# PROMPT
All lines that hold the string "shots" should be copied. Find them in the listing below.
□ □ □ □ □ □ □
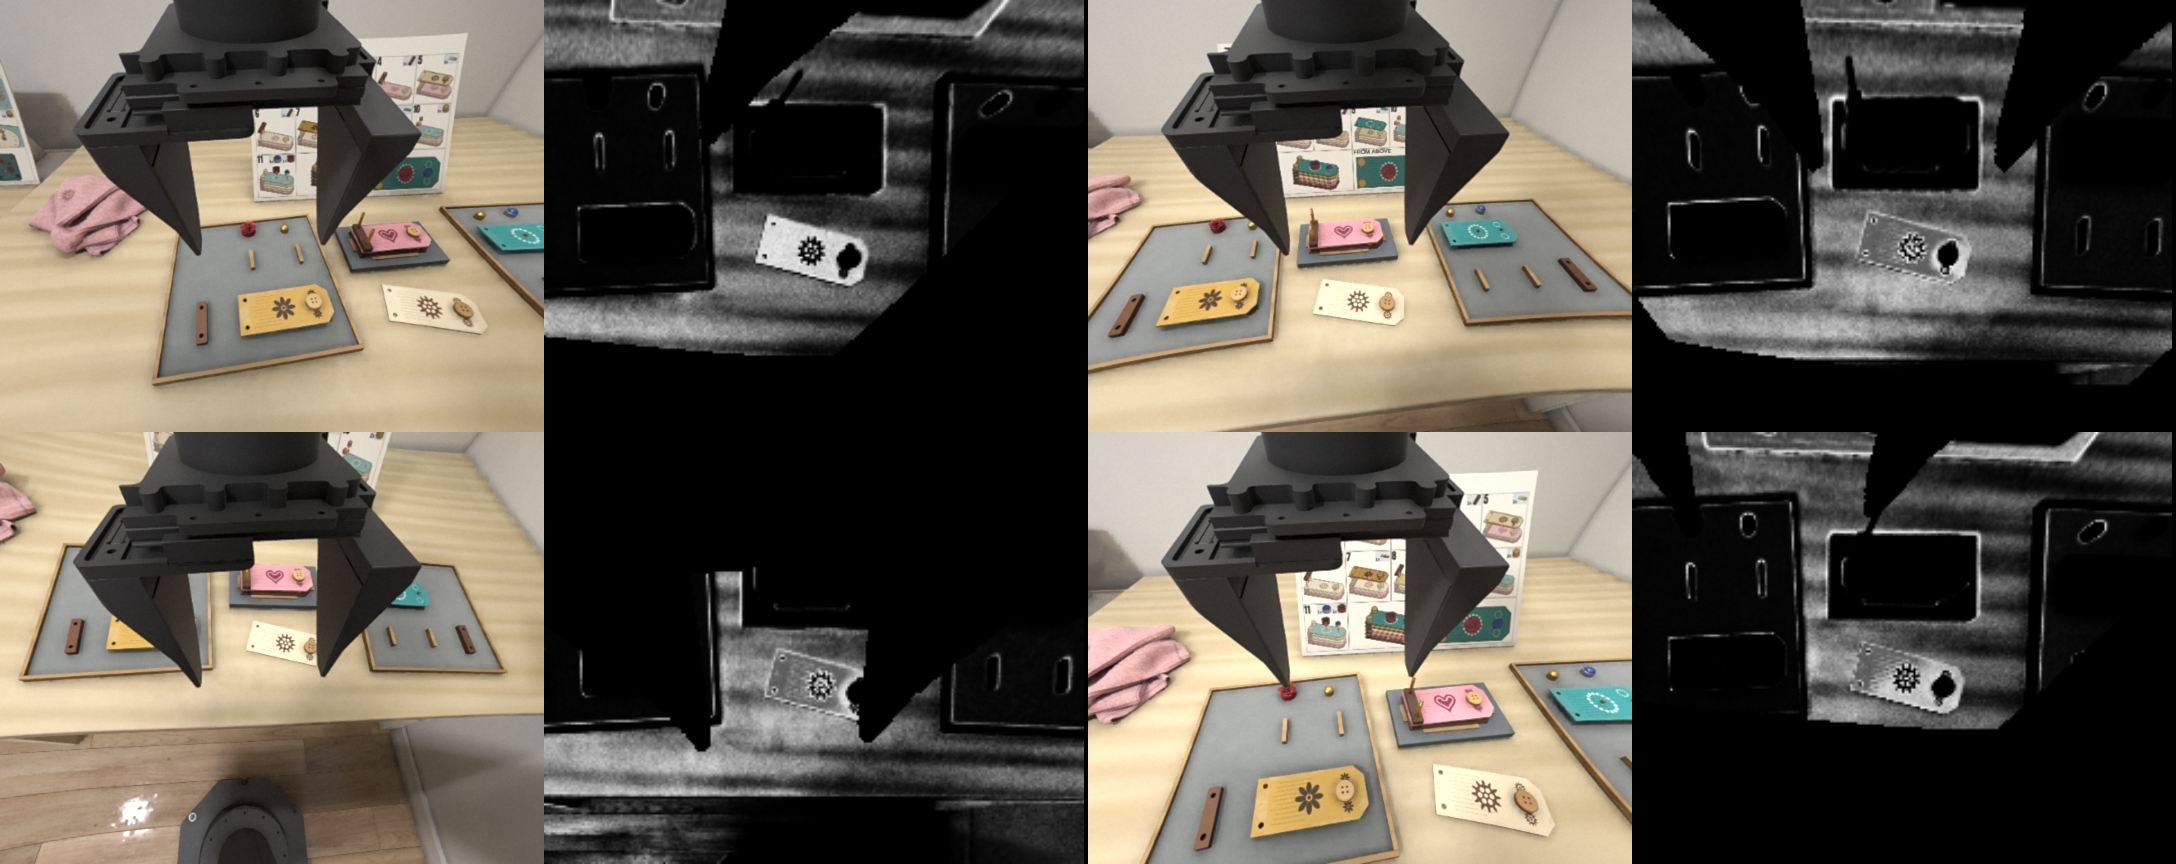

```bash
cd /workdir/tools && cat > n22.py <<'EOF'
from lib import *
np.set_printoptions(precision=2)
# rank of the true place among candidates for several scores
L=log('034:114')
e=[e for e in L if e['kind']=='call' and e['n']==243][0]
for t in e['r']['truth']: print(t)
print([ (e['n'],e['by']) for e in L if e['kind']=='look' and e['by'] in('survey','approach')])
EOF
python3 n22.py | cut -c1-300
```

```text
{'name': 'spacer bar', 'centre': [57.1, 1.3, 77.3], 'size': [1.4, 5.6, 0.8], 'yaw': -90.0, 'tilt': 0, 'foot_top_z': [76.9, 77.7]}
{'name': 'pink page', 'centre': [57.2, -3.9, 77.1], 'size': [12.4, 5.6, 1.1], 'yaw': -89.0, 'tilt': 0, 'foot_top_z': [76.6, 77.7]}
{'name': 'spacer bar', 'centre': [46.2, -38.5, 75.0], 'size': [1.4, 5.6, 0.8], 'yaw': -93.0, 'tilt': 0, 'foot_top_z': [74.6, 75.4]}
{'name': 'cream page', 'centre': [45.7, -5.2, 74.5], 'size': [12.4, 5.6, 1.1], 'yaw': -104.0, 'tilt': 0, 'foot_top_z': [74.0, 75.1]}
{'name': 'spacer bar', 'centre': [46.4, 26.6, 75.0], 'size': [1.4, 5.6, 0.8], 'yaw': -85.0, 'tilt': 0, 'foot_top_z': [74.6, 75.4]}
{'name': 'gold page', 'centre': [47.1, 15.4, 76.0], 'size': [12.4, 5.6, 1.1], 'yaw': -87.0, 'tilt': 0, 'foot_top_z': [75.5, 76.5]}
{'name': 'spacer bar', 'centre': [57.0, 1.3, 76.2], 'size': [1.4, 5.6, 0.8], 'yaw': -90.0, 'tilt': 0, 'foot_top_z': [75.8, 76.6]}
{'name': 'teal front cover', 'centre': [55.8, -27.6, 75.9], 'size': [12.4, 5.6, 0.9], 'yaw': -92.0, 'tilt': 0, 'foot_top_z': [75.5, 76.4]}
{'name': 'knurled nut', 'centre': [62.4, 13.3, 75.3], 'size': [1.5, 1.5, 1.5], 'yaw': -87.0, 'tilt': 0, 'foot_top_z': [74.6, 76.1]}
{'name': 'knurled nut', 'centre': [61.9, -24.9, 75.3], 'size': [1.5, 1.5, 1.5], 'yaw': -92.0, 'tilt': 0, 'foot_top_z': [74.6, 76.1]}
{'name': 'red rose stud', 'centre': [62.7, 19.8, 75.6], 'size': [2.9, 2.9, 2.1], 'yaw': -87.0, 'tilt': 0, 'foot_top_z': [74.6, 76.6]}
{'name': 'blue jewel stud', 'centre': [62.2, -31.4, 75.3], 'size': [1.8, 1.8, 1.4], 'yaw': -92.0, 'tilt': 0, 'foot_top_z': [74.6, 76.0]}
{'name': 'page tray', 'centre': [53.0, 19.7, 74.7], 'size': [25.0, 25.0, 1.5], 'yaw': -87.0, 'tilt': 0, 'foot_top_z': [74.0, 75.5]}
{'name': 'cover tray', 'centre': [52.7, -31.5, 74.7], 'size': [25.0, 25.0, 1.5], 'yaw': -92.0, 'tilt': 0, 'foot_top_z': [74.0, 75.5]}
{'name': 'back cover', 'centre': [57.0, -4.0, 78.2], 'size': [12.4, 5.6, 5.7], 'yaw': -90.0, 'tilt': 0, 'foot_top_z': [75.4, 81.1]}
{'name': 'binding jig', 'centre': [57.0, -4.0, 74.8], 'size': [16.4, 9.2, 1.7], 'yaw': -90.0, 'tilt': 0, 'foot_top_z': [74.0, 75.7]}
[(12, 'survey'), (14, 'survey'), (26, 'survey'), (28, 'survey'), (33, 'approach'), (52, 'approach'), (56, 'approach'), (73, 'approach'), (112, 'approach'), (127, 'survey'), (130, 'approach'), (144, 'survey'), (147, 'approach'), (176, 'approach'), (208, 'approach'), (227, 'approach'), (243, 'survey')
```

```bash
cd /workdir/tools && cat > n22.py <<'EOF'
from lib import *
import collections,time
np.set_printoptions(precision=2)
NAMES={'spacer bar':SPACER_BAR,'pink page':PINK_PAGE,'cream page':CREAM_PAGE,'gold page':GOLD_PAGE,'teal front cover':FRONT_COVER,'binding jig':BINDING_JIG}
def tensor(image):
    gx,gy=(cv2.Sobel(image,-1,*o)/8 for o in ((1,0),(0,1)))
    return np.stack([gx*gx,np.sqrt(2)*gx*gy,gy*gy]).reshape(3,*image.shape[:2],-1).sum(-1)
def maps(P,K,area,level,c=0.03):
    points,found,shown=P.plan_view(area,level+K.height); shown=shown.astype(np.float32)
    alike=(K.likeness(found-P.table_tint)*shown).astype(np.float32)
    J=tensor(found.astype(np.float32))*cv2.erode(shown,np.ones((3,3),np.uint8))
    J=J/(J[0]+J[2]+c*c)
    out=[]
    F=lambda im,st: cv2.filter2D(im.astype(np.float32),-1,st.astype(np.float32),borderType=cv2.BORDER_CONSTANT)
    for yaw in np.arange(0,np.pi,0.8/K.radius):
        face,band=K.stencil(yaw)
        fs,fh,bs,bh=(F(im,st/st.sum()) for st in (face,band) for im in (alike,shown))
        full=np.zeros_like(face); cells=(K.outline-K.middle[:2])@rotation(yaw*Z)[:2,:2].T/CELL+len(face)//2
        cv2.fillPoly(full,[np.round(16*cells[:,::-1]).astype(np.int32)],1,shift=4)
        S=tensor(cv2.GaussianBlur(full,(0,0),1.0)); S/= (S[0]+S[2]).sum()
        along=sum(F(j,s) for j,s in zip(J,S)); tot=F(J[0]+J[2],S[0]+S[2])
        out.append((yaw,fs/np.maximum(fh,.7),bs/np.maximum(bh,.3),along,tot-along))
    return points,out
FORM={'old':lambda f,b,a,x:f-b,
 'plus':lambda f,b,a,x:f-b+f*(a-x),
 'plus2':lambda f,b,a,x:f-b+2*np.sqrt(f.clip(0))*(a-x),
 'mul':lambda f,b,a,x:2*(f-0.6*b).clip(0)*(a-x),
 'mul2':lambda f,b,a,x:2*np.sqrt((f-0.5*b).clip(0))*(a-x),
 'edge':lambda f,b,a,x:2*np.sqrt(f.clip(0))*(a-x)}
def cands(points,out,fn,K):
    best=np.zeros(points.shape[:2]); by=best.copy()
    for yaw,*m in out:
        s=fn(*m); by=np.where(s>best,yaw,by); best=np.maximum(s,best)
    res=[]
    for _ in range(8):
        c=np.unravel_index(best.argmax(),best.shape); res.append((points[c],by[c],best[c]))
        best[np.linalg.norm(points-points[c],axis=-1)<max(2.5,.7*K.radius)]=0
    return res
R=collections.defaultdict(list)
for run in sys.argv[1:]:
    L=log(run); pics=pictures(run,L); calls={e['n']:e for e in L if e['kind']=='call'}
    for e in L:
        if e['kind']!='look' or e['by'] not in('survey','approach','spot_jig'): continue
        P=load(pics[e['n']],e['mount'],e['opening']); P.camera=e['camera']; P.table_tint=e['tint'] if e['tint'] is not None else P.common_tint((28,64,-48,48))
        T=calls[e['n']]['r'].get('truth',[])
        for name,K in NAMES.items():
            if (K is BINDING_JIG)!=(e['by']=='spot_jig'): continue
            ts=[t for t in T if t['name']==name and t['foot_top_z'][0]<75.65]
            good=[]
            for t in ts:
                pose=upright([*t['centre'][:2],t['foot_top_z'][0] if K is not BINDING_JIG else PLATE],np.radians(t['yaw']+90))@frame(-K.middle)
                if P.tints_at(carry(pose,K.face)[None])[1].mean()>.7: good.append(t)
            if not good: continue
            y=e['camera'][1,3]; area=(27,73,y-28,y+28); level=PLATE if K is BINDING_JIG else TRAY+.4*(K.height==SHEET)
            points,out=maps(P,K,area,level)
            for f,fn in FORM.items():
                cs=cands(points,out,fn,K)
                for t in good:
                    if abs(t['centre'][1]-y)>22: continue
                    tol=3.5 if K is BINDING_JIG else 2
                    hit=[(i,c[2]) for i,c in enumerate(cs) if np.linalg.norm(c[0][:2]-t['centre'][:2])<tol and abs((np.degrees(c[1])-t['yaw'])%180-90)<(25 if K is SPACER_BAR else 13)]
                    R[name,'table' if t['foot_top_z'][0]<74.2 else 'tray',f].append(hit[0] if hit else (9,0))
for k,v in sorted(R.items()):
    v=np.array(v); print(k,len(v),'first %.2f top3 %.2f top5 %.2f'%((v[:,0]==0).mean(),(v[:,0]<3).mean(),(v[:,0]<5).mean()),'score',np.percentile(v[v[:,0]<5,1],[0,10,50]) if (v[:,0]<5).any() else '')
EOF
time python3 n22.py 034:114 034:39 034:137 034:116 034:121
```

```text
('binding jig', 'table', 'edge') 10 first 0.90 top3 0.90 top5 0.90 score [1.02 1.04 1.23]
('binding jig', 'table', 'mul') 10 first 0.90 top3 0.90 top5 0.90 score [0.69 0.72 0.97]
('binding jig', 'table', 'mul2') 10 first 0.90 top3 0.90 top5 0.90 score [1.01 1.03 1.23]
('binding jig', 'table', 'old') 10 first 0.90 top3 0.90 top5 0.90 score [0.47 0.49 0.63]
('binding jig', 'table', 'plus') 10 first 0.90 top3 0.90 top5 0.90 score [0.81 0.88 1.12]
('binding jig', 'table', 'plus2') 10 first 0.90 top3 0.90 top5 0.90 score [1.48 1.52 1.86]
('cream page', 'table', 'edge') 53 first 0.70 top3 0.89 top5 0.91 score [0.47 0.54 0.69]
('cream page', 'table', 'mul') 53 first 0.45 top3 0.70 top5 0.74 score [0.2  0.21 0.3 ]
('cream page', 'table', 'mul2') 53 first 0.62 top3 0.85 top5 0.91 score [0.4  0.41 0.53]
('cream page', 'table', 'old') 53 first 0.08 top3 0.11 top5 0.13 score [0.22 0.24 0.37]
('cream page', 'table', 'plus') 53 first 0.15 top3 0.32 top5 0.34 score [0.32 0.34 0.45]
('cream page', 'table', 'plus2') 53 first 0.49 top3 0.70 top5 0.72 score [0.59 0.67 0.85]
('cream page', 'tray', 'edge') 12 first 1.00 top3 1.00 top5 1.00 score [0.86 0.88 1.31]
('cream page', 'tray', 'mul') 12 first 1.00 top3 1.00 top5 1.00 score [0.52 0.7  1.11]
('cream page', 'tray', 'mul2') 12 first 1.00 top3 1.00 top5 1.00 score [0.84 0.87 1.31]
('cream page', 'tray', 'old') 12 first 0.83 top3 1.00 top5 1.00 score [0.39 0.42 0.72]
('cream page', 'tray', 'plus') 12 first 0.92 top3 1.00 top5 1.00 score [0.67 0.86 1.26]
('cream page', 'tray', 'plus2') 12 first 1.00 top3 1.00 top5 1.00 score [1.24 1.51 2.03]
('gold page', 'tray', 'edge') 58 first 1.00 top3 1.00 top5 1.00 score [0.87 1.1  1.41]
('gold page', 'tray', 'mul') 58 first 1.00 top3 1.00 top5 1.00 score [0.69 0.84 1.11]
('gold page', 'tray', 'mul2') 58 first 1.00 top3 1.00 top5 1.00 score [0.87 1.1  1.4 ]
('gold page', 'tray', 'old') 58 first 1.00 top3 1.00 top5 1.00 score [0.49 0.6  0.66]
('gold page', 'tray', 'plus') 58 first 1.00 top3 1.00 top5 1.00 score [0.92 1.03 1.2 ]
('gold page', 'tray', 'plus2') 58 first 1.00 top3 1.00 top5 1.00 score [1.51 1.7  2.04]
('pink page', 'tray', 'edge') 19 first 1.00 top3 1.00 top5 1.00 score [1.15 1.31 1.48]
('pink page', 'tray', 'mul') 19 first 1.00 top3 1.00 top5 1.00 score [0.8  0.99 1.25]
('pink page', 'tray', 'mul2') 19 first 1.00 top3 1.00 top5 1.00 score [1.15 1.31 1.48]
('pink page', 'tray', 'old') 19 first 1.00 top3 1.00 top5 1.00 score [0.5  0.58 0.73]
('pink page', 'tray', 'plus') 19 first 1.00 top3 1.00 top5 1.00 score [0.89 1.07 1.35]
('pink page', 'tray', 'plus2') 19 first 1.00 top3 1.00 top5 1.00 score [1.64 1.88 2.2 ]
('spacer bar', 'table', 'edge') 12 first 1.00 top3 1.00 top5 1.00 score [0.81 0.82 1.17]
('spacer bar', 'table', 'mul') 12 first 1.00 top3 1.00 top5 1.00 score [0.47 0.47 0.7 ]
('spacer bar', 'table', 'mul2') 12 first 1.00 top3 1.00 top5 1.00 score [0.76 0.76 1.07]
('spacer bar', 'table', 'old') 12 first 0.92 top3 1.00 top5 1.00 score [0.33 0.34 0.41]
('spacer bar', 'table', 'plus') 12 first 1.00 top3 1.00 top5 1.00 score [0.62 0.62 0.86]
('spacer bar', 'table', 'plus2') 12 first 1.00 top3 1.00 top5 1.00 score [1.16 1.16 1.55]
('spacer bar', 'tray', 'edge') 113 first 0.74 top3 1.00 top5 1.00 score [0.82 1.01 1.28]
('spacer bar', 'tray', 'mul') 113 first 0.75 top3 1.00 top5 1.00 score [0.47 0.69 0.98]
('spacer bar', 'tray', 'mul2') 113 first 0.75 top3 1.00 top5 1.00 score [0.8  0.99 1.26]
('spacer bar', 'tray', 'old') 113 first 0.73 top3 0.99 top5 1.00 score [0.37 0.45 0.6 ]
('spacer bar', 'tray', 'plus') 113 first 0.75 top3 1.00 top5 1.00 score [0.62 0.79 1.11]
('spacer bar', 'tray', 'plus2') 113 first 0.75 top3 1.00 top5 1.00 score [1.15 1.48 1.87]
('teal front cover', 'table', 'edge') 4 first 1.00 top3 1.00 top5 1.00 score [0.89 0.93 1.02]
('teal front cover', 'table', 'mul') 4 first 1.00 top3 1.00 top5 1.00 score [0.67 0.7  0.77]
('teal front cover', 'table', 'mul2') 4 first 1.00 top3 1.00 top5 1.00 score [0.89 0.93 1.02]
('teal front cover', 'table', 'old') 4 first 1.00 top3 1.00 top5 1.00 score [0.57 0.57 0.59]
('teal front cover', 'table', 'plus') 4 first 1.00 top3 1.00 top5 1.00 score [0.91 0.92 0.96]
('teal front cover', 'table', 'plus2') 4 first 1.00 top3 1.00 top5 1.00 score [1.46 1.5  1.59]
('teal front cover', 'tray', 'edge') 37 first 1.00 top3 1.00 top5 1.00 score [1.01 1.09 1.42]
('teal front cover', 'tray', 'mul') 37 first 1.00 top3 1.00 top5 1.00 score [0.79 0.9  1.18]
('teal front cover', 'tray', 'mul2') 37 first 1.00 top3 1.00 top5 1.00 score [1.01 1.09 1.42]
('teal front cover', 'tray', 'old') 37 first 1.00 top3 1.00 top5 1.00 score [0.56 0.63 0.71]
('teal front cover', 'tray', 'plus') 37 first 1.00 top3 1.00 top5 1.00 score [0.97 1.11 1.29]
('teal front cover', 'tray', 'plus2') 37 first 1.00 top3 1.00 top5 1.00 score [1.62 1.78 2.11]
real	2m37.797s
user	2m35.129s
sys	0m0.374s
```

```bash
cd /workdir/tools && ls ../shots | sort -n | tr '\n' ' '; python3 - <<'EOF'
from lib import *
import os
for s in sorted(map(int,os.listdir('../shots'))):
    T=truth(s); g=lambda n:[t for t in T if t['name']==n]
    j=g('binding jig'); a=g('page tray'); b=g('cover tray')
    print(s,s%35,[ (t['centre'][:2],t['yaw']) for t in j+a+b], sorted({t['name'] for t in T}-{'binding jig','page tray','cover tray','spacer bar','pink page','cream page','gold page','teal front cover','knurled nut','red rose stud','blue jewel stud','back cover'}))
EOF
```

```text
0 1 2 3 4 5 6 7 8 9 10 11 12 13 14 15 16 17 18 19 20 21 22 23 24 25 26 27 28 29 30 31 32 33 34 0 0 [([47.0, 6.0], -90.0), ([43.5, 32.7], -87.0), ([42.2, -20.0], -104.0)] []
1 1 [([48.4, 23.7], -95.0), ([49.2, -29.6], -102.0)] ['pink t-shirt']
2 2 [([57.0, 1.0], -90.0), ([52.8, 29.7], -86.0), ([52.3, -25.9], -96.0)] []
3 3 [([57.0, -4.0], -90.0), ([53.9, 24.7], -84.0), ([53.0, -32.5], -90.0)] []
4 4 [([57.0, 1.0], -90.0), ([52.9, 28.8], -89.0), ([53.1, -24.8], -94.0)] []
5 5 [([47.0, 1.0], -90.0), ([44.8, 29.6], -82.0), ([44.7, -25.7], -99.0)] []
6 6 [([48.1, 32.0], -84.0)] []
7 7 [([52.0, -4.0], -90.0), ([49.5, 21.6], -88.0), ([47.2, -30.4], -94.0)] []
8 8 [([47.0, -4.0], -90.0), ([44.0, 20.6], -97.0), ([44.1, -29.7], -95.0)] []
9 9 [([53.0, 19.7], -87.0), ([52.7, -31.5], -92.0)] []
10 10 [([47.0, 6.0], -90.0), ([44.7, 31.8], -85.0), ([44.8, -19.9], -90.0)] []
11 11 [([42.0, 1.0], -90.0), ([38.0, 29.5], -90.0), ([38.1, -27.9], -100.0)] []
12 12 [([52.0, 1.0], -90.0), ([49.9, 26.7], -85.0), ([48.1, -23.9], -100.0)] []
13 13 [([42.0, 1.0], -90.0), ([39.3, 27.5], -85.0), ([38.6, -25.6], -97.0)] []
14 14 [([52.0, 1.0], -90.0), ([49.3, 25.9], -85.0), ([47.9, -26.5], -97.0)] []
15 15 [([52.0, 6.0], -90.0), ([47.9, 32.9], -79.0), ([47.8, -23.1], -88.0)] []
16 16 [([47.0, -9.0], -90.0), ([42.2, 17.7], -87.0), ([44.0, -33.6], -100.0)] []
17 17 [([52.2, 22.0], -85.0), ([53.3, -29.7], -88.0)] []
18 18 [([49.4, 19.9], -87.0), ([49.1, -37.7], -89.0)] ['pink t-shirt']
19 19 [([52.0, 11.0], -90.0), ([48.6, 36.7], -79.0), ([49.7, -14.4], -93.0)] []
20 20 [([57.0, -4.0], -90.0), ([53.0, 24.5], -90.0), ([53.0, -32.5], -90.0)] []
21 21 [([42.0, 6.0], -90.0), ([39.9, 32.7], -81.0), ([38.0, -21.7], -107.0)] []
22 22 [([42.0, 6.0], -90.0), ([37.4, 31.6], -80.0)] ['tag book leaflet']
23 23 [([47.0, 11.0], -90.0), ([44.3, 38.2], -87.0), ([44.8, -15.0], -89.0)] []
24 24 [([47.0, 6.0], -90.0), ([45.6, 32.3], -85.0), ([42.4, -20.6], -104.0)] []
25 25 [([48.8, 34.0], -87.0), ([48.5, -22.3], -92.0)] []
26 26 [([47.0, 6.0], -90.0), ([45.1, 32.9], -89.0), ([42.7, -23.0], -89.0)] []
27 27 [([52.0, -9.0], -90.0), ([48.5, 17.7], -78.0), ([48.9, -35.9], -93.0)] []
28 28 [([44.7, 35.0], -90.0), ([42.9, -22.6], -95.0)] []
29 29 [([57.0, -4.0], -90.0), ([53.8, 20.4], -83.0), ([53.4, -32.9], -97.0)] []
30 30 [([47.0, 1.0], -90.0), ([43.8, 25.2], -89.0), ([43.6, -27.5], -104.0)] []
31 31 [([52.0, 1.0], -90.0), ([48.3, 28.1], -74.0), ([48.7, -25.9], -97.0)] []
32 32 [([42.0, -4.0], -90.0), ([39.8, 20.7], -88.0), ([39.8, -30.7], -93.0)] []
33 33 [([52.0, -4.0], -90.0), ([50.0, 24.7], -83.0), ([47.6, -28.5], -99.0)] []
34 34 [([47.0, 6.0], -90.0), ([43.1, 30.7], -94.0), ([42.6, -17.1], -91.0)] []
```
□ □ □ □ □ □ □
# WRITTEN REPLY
cd /workdir/tools && ls ../shots | sort -n | tr '\n' ' '; python3 - <<'EOF'
for s in sorted(map(int,os.listdir('../shots'))):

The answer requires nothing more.